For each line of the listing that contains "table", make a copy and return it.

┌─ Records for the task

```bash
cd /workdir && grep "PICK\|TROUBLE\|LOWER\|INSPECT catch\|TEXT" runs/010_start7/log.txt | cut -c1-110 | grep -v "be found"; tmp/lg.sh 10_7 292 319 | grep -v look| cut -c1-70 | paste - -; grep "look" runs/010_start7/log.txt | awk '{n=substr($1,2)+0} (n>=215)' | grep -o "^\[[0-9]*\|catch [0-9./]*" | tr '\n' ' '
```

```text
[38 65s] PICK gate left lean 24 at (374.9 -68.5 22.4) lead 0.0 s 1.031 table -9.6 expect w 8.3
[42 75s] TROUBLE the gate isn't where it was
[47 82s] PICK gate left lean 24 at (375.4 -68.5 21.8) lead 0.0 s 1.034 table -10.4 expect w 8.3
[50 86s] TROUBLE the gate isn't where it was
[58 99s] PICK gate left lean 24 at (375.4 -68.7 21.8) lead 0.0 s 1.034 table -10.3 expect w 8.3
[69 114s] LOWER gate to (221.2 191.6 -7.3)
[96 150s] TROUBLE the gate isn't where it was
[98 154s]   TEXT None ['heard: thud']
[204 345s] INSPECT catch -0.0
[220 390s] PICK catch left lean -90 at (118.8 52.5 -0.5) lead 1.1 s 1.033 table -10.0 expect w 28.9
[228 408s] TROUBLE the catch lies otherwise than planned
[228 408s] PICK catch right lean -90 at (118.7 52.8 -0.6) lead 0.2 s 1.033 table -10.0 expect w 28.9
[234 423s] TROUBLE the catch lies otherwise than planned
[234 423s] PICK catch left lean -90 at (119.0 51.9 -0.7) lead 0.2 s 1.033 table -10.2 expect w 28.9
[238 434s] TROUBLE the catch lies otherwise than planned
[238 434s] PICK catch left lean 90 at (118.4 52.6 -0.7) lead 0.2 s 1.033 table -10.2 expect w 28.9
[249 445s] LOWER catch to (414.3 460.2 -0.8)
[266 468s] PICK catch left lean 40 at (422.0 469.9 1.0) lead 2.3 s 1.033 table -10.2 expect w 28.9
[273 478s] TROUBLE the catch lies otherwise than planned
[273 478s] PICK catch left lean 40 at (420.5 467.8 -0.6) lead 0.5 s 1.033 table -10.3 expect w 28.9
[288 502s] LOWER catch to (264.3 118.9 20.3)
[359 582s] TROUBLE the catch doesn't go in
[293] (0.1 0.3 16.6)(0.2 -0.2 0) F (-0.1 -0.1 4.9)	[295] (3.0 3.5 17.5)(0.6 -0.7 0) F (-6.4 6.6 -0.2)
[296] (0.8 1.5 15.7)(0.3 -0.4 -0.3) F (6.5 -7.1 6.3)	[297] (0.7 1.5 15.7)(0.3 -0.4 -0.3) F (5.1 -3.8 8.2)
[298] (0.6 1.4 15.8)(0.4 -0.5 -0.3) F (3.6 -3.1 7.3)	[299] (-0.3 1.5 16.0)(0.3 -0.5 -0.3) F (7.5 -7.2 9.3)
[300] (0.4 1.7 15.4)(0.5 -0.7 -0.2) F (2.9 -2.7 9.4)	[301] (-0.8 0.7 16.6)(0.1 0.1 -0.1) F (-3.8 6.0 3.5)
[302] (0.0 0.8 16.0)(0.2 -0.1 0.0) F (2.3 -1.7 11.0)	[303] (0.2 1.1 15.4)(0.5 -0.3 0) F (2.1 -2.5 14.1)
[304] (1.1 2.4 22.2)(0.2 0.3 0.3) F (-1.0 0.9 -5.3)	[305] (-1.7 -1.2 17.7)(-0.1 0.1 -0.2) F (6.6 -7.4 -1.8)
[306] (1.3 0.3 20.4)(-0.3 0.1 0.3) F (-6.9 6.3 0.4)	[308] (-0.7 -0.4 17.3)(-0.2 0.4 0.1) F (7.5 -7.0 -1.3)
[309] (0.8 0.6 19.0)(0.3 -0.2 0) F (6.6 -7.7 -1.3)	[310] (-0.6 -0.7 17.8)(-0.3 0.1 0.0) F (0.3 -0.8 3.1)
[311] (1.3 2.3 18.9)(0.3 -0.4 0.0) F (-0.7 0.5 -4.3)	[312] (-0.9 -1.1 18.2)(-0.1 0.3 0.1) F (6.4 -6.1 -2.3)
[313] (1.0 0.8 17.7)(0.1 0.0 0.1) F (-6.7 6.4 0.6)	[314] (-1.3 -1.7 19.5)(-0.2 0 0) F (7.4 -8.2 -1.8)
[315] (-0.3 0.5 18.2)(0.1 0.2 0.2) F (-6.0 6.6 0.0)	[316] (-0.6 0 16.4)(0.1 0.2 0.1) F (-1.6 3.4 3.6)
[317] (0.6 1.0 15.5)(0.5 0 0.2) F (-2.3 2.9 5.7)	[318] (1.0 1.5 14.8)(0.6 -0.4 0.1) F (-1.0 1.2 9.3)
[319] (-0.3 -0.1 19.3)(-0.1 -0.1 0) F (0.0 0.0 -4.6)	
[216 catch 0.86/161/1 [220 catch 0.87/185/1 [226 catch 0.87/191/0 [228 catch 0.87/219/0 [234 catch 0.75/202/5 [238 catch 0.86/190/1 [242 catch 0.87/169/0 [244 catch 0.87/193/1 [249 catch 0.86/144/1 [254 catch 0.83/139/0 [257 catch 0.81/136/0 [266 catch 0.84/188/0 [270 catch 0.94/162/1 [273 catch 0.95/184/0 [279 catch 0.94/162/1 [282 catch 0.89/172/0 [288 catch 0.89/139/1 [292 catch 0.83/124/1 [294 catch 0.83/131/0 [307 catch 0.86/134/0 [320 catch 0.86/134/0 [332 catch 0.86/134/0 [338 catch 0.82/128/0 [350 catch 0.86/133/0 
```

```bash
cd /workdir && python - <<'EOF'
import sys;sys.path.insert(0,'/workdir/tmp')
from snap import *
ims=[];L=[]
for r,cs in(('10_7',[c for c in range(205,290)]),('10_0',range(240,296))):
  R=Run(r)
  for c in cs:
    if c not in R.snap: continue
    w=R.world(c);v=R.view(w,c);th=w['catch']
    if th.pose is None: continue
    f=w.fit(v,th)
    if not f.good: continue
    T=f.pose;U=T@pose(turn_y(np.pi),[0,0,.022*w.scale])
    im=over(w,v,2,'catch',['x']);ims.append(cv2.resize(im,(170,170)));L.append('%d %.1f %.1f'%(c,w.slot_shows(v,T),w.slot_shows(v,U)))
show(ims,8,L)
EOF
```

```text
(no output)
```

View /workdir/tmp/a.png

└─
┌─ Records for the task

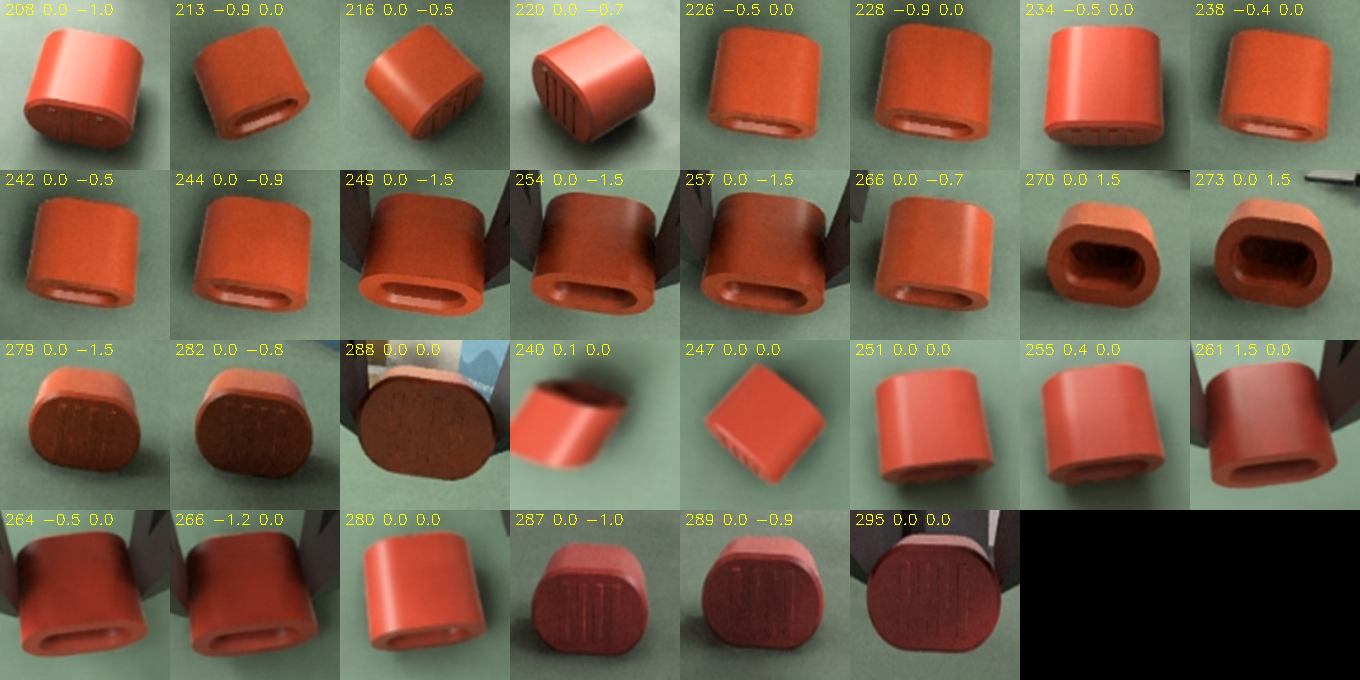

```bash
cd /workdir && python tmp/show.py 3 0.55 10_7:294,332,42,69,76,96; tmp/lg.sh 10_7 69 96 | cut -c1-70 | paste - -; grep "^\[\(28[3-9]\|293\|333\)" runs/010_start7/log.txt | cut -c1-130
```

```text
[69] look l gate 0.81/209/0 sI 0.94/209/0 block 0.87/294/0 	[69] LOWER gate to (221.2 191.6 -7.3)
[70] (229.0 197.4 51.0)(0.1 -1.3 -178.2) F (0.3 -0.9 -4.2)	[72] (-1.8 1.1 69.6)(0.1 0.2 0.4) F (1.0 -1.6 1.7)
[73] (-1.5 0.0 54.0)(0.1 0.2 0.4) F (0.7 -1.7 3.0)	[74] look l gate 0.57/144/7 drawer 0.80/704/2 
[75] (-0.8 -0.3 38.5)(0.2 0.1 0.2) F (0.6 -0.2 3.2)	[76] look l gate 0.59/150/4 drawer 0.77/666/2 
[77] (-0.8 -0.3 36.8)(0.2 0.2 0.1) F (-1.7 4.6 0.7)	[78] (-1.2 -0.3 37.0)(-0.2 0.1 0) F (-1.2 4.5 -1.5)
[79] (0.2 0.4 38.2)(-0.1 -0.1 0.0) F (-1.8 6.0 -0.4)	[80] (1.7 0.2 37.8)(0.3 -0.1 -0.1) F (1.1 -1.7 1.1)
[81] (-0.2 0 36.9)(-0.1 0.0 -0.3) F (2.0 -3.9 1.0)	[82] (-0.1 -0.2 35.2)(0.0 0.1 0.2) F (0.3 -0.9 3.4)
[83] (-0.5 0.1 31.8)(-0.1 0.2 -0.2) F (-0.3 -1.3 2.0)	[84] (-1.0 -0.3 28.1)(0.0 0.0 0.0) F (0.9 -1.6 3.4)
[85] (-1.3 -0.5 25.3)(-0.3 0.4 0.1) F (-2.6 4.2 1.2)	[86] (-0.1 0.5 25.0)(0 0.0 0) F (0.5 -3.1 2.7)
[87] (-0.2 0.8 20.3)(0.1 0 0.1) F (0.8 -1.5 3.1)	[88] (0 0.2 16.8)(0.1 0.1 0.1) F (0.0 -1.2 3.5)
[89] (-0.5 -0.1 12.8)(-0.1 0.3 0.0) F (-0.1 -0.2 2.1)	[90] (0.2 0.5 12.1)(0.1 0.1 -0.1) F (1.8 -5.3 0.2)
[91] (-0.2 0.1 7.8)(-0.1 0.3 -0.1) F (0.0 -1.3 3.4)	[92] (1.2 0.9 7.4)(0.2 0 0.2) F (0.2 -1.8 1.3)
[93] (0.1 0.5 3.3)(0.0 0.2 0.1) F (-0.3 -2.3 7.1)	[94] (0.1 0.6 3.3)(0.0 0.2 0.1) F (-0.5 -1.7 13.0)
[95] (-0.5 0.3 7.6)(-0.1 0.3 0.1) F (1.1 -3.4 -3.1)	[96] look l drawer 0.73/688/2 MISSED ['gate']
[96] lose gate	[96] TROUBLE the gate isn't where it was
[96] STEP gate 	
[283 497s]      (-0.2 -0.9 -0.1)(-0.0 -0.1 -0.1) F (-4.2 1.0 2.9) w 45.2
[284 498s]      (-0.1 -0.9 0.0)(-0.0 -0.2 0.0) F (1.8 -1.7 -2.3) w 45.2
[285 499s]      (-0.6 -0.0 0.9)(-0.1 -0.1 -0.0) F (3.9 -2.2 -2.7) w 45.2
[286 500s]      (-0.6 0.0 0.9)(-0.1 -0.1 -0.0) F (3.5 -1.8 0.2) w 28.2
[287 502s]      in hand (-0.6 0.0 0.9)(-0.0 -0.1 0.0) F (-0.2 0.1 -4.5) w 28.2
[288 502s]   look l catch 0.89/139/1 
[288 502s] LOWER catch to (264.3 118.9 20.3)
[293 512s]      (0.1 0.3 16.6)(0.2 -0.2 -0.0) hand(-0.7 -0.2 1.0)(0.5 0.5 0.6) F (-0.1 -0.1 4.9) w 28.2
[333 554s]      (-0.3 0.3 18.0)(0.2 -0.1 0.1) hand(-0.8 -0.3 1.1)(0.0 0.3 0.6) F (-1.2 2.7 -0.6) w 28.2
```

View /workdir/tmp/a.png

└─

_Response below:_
[38 65s] PICK gate left lean 24 at (374.9 -68.5 22.4) lead 0.0 s 1.031 table -9.6 expect w 8.3
[47 82s] PICK gate left lean 24 at (375.4 -68.5 21.8) lead 0.0 s 1.034 table -10.4 expect w 8.3
[58 99s] PICK gate left lean 24 at (375.4 -68.7 21.8) lead 0.0 s 1.034 table -10.3 expect w 8.3
[220 390s] PICK catch left lean -90 at (118.8 52.5 -0.5) lead 1.1 s 1.033 table -10.0 expect w 28.9
[228 408s] PICK catch right lean -90 at (118.7 52.8 -0.6) lead 0.2 s 1.033 table -10.0 expect w 28.9
[234 423s] PICK catch left lean -90 at (119.0 51.9 -0.7) lead 0.2 s 1.033 table -10.2 expect w 28.9
[238 434s] PICK catch left lean 90 at (118.4 52.6 -0.7) lead 0.2 s 1.033 table -10.2 expect w 28.9
[266 468s] PICK catch left lean 40 at (422.0 469.9 1.0) lead 2.3 s 1.033 table -10.2 expect w 28.9
[273 478s] PICK catch left lean 40 at (420.5 467.8 -0.6) lead 0.5 s 1.033 table -10.3 expect w 28.9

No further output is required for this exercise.